Healthcare staffing software vendor Hallmark has integrated acute care labor marketplace CareRev into its platform, expanding the pool of local gig workers immediately available to Hallmark’s hospital and health system customers.
Hallmark says more than 85 healthcare organizations are currently using its Einstein II platform, which allows managers to review and assign in-house staff before turning to a built-in vendor management solution.
With the new integration, the vendor management solution will, when necessary, allow users to tap CareRev’s on-demand network of more than 40,000 per diem nurses.
These local clinicians accept the assignments through CareRev’s worker-facing app, which includes shift listings from hundreds of hospitals and health systems across the country.
“With CareRev now fully integrated into the Einstein II platform, health systems can take a more strategic, tiered approach to staffing—activating internal float pools first, accessing local per diem professionals next, and engaging contract labor when necessary,” Brandon Chamberland, Hallmark’s chief strategy and partnerships officer, told Fierce Healthcare. “What sets this apart is the seamless interoperability between platforms: orders flow automatically, allowing clinicians to accept shifts without manual intervention, giving nurse leaders the ability to respond in real time while offering clinicians the kind of flexible opportunities that drive recruitment and retention.”
At a time when clinical staffing is challenging provider organizations’ operations and finances, the integration offers a workflow-friendly window into a local workforce hospitals and health systems may have previously lacked, CareRev CEO Brandon Atkinson said. Turning to local, shift-by-shift agreements first also helps these organizations avoid some of the constraints imposed by travel workers’ contracts, he added.
“The on-demand workforce model brings needed agility to hospital staffing strategies while offering nurses who are craving flexibility the option to gain more autonomy over their schedules,” Atkinson told Fierce Healthcare. “When internal resources aren’t enough to meet patient demand, the talent pool of highly-qualified, per diem professionals can fill gaps in staff and allow hospitals to continue to provide quality care.”

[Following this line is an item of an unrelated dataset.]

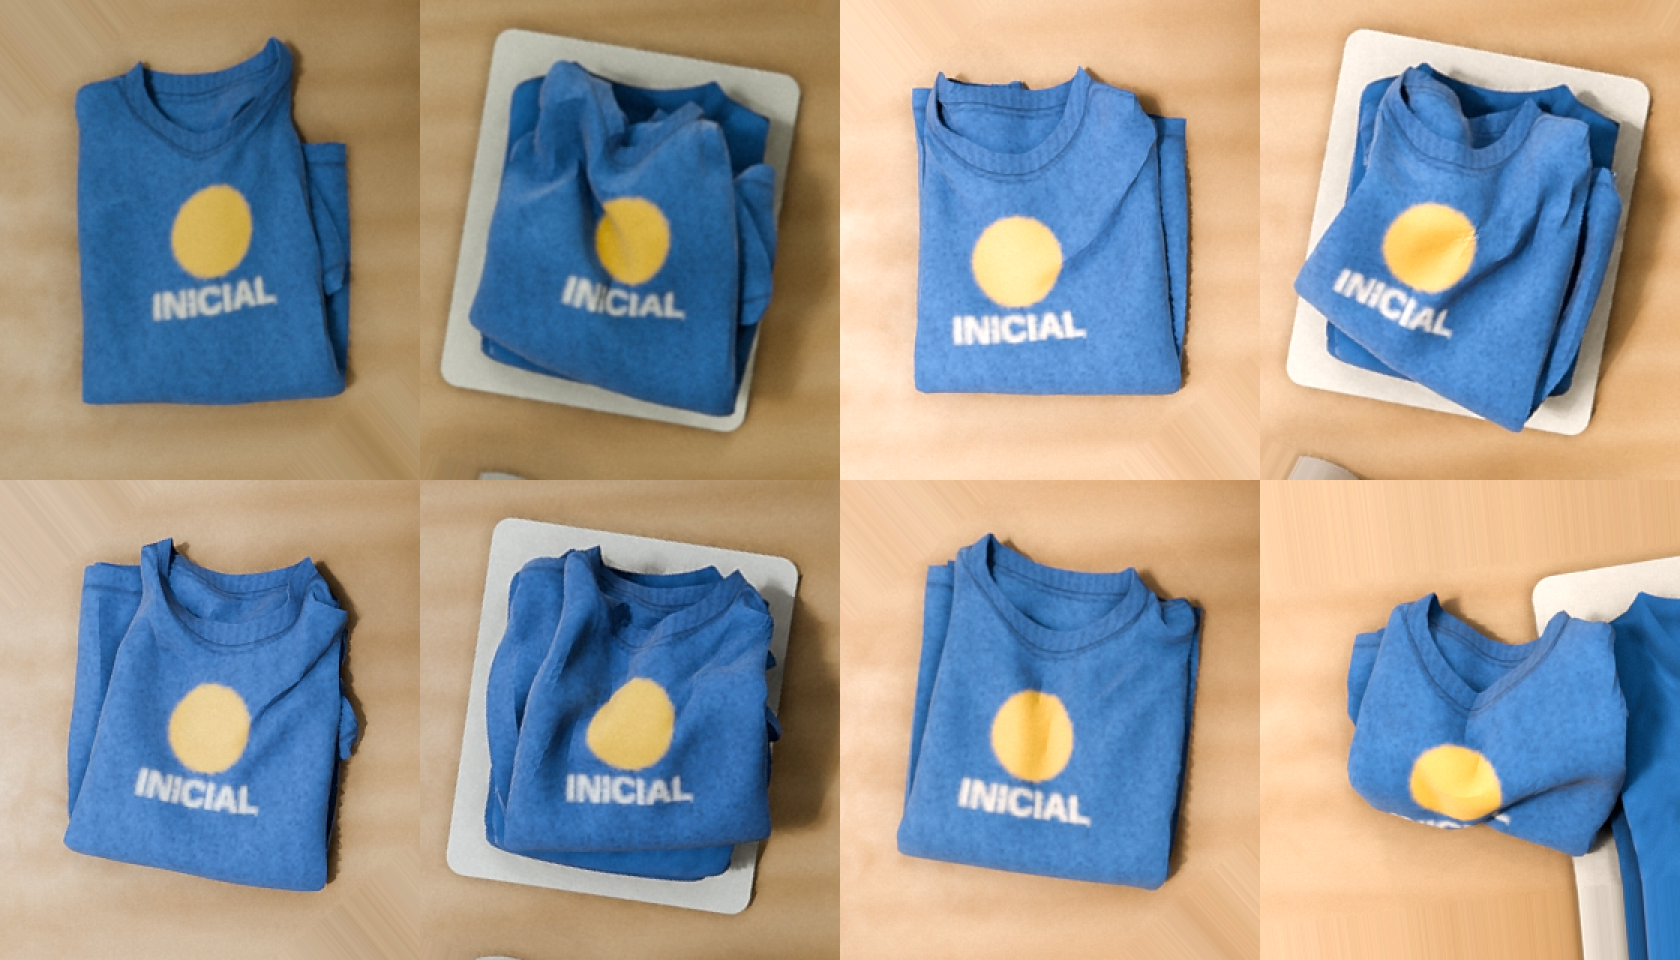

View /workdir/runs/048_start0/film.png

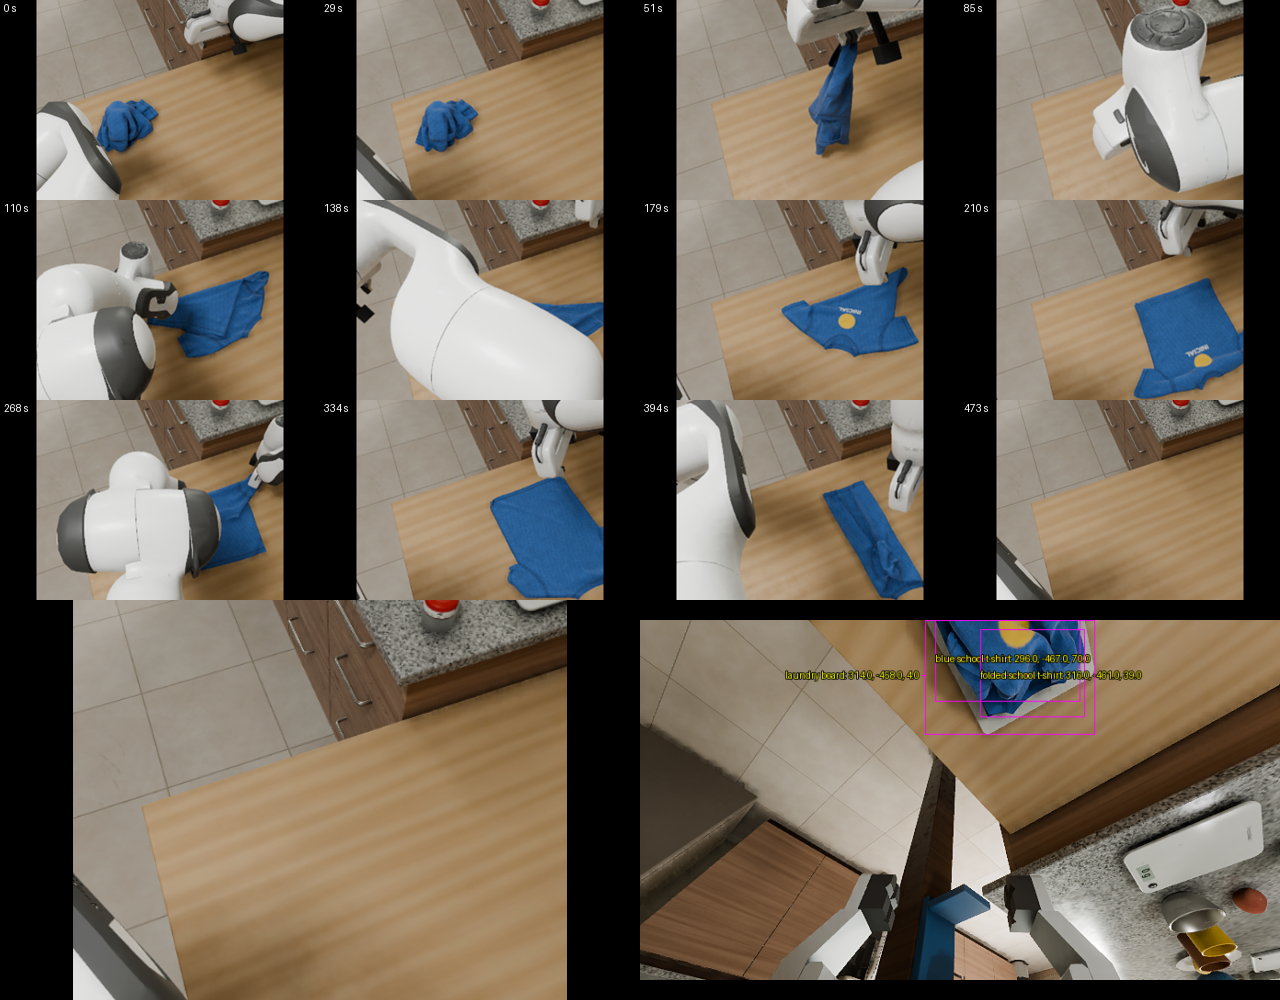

Hallmark, citing a 2025 survey it conducted among more than 1,200 healthcare provider leaders, underscored workers’ widespread interest in more flexible scheduling as an answer to burnout issues faced across the industry. It also pointed to responses from a majority of responders citing tech limitations as a key barrier to their use of per diem roles.
“The integration directly addresses those limitations, empowering hospitals to tap into the flexible workforce while keeping staffing efficient and cost-effective,” Hallmark said in its announcement.